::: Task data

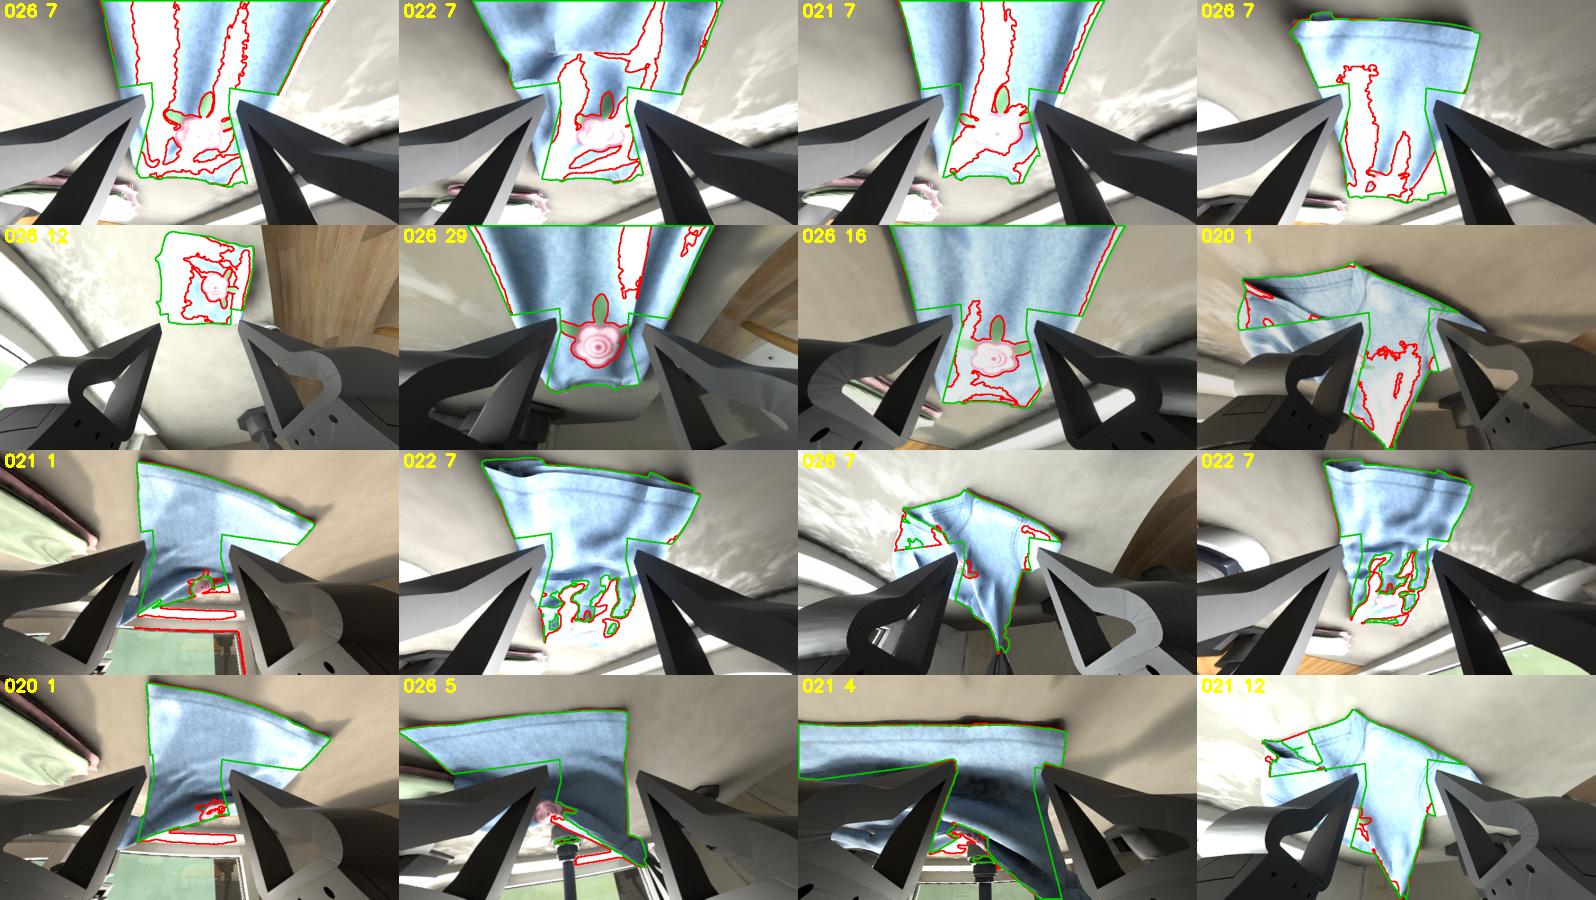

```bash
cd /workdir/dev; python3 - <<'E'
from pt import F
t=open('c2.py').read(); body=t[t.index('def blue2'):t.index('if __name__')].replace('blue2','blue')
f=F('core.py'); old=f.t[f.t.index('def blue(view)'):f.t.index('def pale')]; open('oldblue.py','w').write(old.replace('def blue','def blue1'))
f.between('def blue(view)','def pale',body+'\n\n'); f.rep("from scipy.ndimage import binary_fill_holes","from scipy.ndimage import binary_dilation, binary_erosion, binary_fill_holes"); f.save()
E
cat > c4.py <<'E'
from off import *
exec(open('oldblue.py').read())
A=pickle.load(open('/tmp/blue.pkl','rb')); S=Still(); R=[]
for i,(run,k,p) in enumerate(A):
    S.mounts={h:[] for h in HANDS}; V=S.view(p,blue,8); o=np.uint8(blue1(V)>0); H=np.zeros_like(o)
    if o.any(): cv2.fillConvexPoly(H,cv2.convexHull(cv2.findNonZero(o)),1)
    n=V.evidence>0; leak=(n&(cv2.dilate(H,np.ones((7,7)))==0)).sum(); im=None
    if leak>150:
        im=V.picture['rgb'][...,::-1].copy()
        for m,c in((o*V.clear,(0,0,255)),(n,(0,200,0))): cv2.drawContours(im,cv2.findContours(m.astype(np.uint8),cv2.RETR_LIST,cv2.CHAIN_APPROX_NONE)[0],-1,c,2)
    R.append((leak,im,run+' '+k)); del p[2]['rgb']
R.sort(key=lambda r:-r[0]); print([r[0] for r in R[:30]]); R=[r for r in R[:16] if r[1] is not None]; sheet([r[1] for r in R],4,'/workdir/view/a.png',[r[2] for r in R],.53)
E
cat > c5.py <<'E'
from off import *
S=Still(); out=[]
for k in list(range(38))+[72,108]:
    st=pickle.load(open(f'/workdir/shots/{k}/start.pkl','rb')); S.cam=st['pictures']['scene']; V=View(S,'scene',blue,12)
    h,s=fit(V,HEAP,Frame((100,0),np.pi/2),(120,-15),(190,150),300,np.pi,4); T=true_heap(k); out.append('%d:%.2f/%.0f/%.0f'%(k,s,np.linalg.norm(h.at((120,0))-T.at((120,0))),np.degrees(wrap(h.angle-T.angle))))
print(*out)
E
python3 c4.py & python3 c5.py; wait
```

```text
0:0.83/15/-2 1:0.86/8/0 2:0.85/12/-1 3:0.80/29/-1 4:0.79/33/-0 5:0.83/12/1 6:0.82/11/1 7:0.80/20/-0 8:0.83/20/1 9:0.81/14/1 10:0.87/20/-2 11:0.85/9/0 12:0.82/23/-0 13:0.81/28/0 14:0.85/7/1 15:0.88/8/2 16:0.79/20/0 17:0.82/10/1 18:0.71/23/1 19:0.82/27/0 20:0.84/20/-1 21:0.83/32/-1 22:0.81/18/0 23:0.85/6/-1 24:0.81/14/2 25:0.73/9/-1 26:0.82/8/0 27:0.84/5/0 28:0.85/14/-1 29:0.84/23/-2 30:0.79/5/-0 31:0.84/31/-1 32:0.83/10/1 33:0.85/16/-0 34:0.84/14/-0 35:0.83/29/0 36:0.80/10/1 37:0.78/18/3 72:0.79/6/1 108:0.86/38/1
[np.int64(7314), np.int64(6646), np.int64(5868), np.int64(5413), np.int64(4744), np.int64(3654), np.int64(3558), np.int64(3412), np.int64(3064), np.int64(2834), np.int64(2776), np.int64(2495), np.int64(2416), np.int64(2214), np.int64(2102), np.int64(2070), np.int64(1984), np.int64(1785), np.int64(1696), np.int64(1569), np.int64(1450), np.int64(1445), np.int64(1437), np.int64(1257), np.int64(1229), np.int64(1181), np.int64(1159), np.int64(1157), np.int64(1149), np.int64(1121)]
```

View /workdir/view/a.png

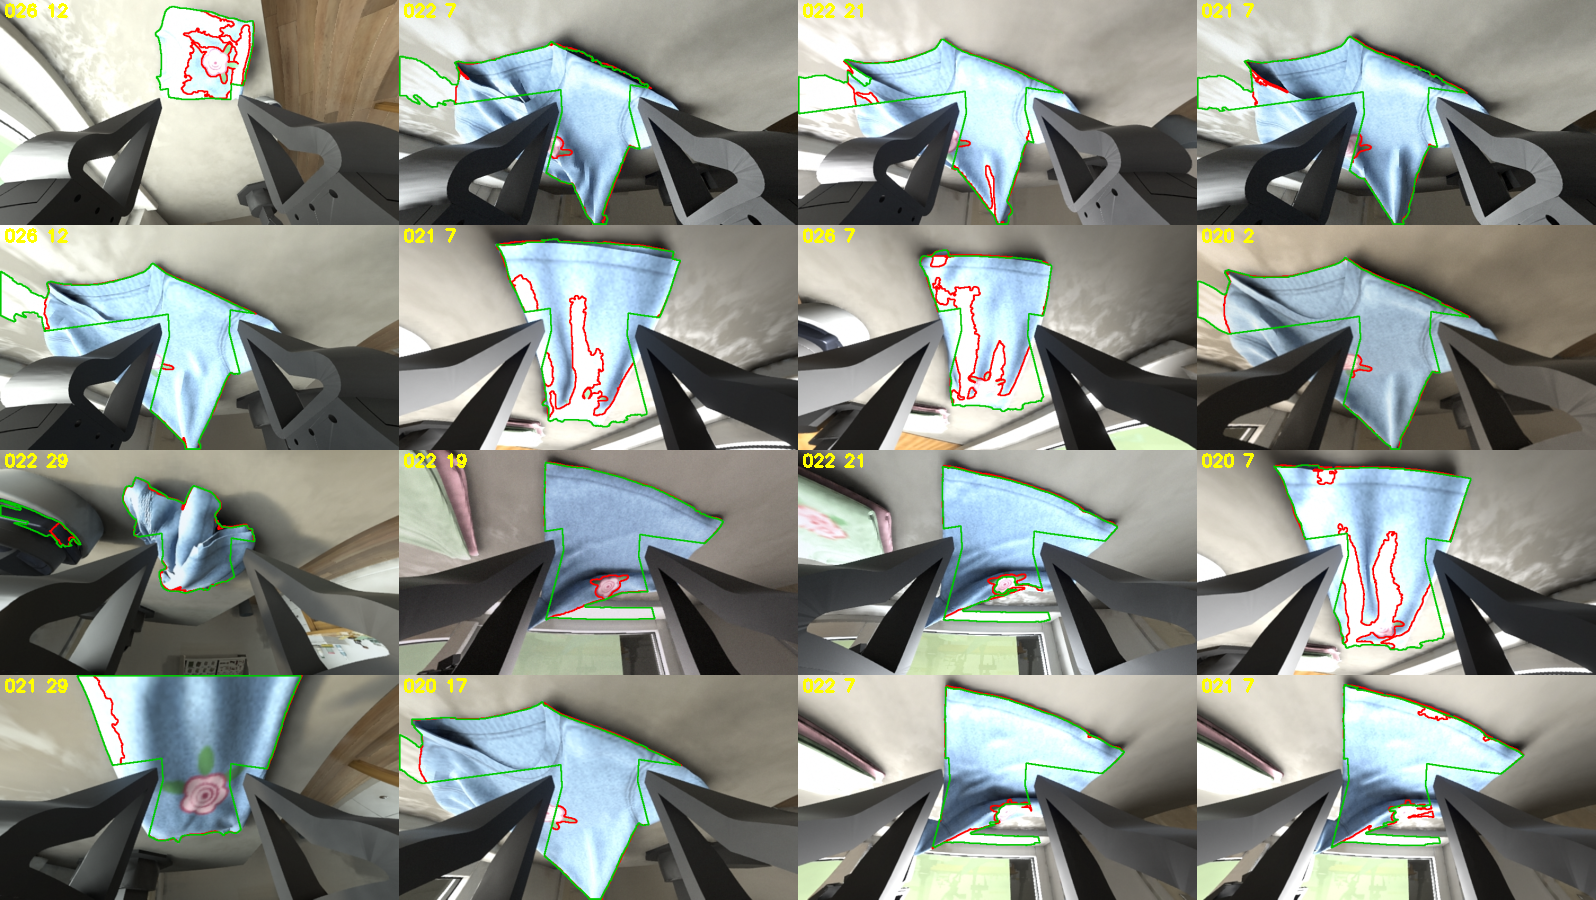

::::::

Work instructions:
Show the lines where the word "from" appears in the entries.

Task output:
from pt import F
f.between('def blue(view)','def pale',body+'\n\n'); f.rep("from scipy.ndimage import binary_fill_holes","from scipy.ndimage import binary_dilation, binary_erosion, binary_fill_holes"); f.save()
from off import *
from off import *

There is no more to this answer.